Post  JimLewis on Sat Aug 21, 2010 5:45 pm

Some time ago, I told Jackie (wife) that if I EVER heard the business-speak "think out of the box" again, I'd hold my breath until I turned blue. Well, I didn't exactly hear it here, but I saw it, so . . .

First, "penjing" doesn't mean awkward. This tree cannot be anything but awkward. The roots are too thick for the trunk, too straight, and have NO "flow" or feeling -- unlike the wonderful tree pictures Pootsie showed -- especially that first one.

Second, this is an AMERICAN beech, not a European or Japanese beech. It backbuds with GREAT difficulty, and almost never where you want it to. Buds tend to form almost parallel to the trunk or the branch. It grows one set of buds on the ends of its branches and twigs each year. Pruning seldom results in anything but a dead branch. Its name is Fagus grandifolia, which should tell you something about the size of its leaves: grandi=large, folia=foliage. They reduce poorly, if at all.

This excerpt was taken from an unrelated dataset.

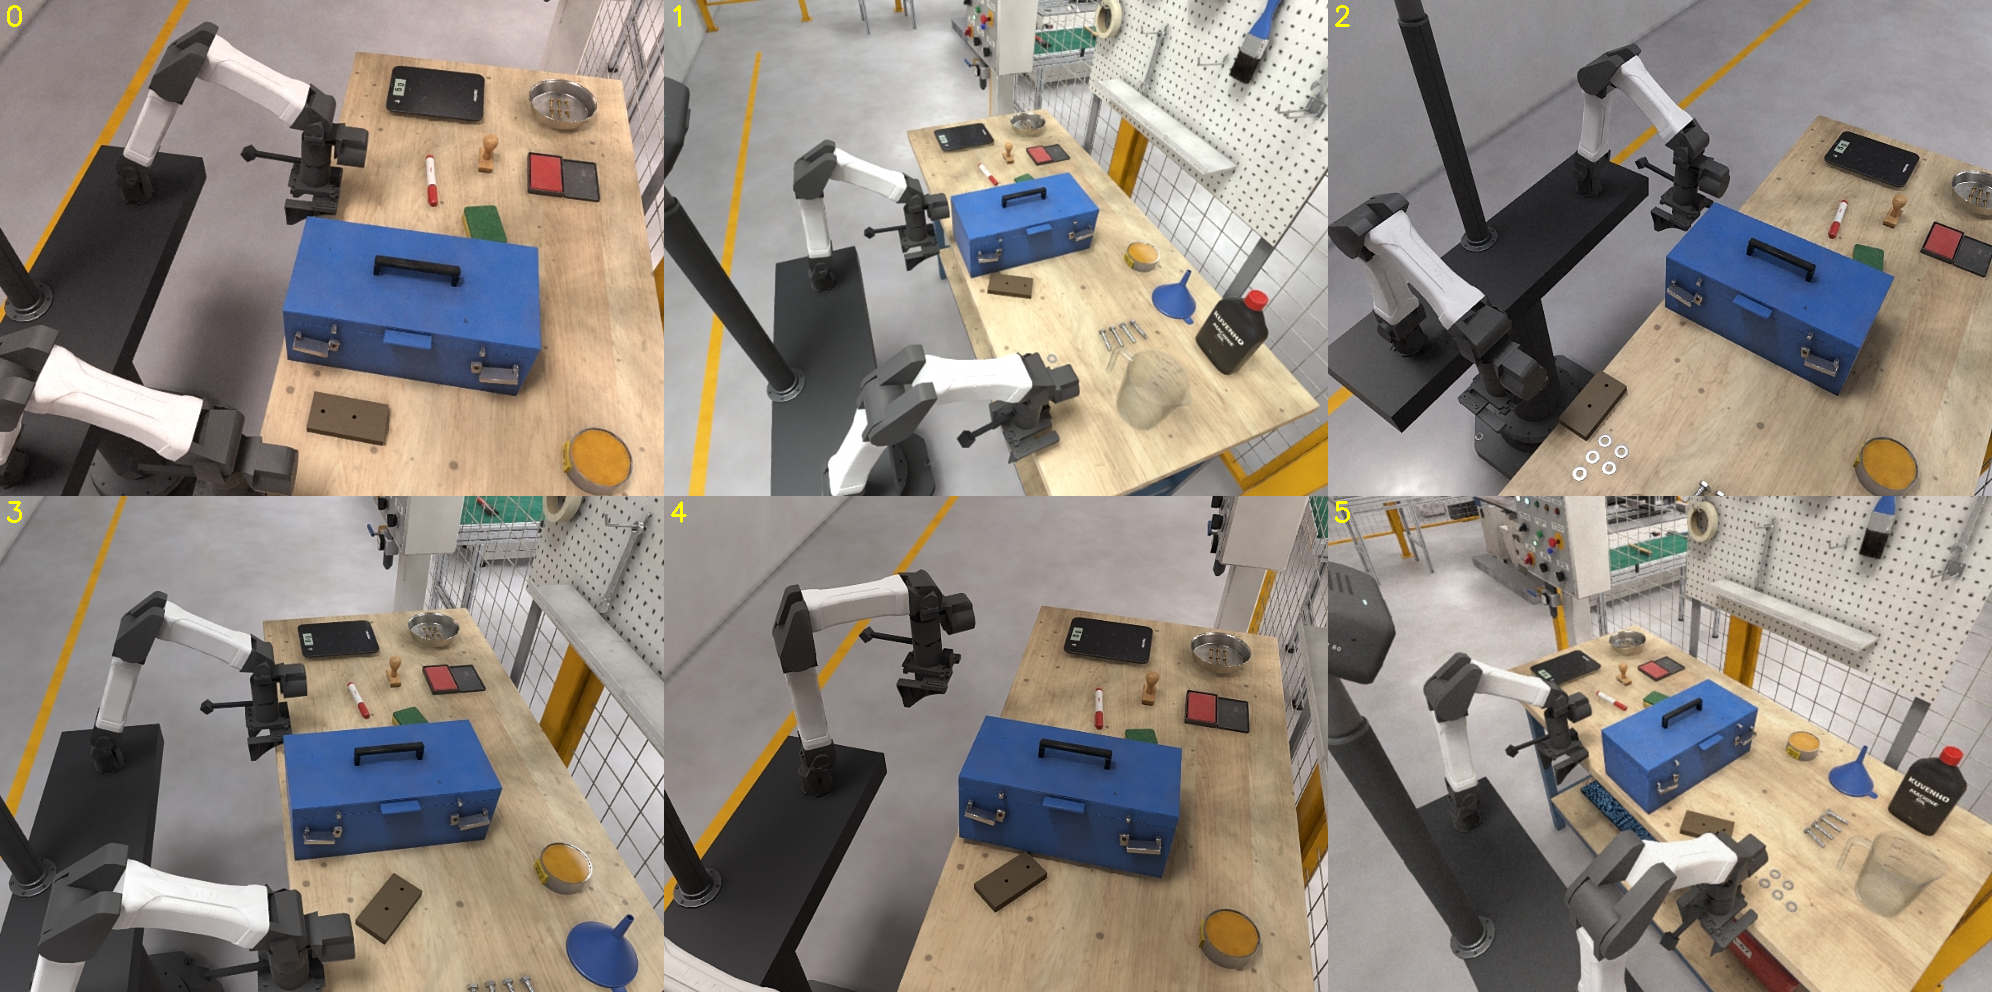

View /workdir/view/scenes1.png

I've been doing bonsai longer than, I suspect, some of the folks who have posted in this thread have been alive. I've been promoting the use of native trees for most of that time. I really, really like penjing. I also am a fan of the exposed root style. This tree will not fit either -- ever -- or at least not well.

The trunk does have a nice flare at its base, however, which leads me to believe that if most of that tangle of roots were cut away and it was planted upright in a large shallow pot and babied for a few years, there might be a possibility of a nice (if, within the box) bonsai. It would, however, have to be large because of the leaf size. And it would regure a superabundance of patience on the part of the grower.

All this said, the owner of this tree may, of course, do with it what he wishes.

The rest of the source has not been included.